12/09/05
Another weekend of activity and a few more jobs done. Firstly i replaced my oil pressure sensor with one i aquired from my local breakers, and voila the buzz has gone! Thank goodness, it was driving me mad! I think the old one was working intermittently.
I also decided to investigate one of the reasons why my back end slides out in the wet.
The Rear brake pressure regulator or byas valve. This works by increasing the power of the rear brakes when there is more weight in the rear of the car. However in a car that has been lowered it thinks that there are people in the back when they are not and applies too much braking power to the rear disks, this can result in rear wheel lock up at the most inapropriate times and you will be facing the wrong way before you know it! NOT GOOD!

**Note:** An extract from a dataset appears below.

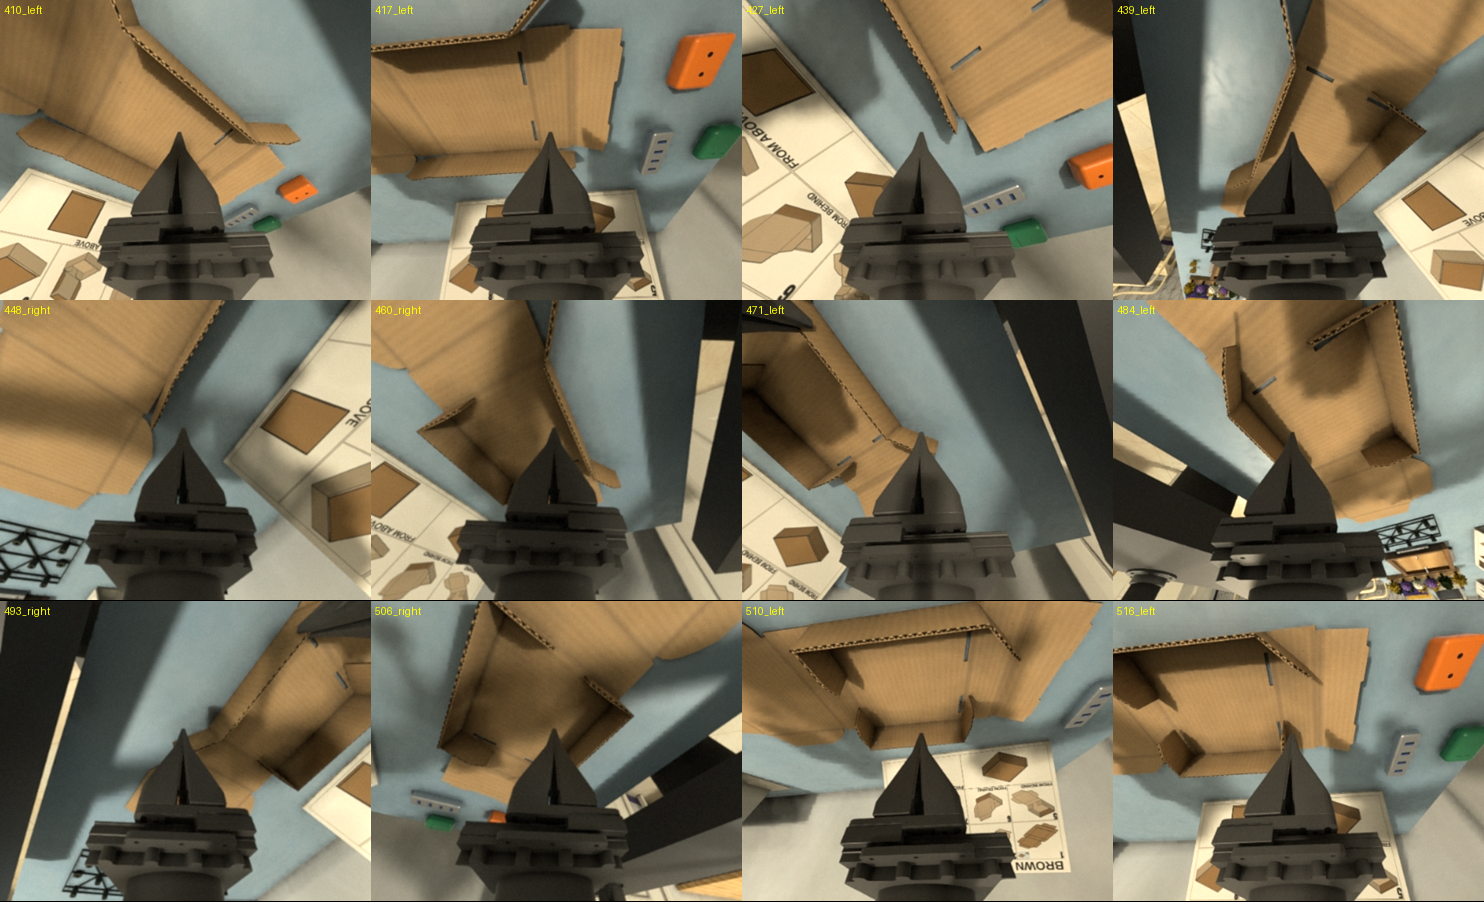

To locate the regulator look underneath the car on the passanger side in front of the rear wheel and you should see this.
The regulator works as follows. When there is more weight in the car and the body is closer to the ground the arm shown in the bottom left of the picture below moves towards the ground. This pulls on the spring which is hidden behind the chassis arm which in turn pulls the regulator valve together. Closing this valve allows more pressure to be applied to the rear brakes resulting in greater braking power.
Now in order for the regulator to work correctly the 2 ends of the valve shown below must be fully open or apart from each other as much as possible when the car is sat flat on the ground (i.e do not check this when the car is jacked up!)
In order to adjust you will need to release the spring that runs from the regulator to the adjustor bracket. To do this simply undo or loosen the bolt that holds it to the arm.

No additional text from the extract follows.